I hope you’ve been able to participate in meat-conscious week. I know your diet choices may not seem like an obvious environmental cause, but the meat industry is incredibly resource intensive. Food, water, land, pesticides, hormones, antibiotics and energy are all necessary for producing meat on the scale that the ‘Western diet’ requires. I have a hard time blaming the producers for using cheap corn, laced with antibiotics, on huge feedlots. They have the daunting task of supplying 112 million pounds of meat to the United States every day, over half of which is beef (USDA’s 2012 food intake estimate). This demand is outrageous, and there is an increasing body of evidence that consuming this amount is unhealthy.
The Mayo Clinic found that, in a study of half a million people, those who ate four ounces of meat or more (the national average is 5.7 ounces –USDA) every day were 30 percent more likely to die in 10 years for any reason than those who ate less.

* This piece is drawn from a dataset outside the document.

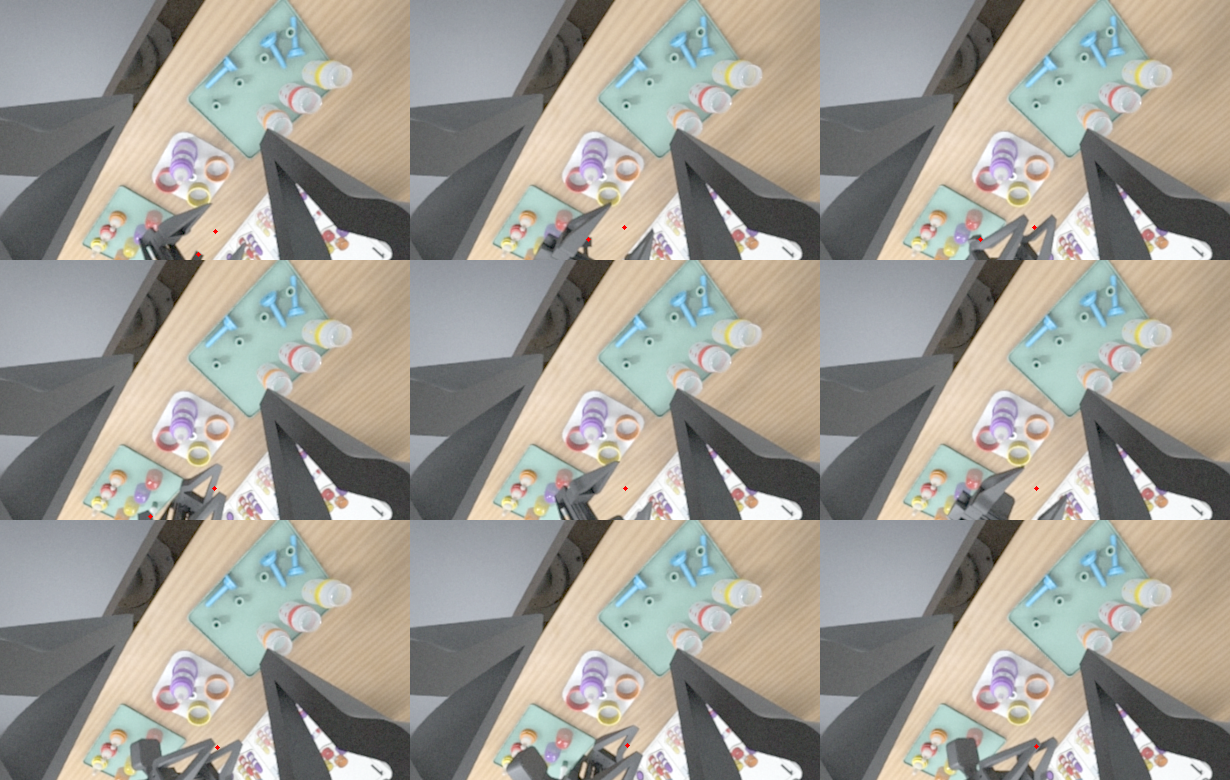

Personal benefits aside, large-scale animal production requires large amounts of resources. In 2007, J. L. Capper tallied the resources required in beef production and published it in the Journal of Animal Science. He found that 5.7 ounces of beef requires 10 pounds of grain, 75 gallons of water and 1500 British thermal units of fossil fuels, enough to run a microwave for a half hour. Can we afford to use these resources on an unnecessary food source on every person, every day?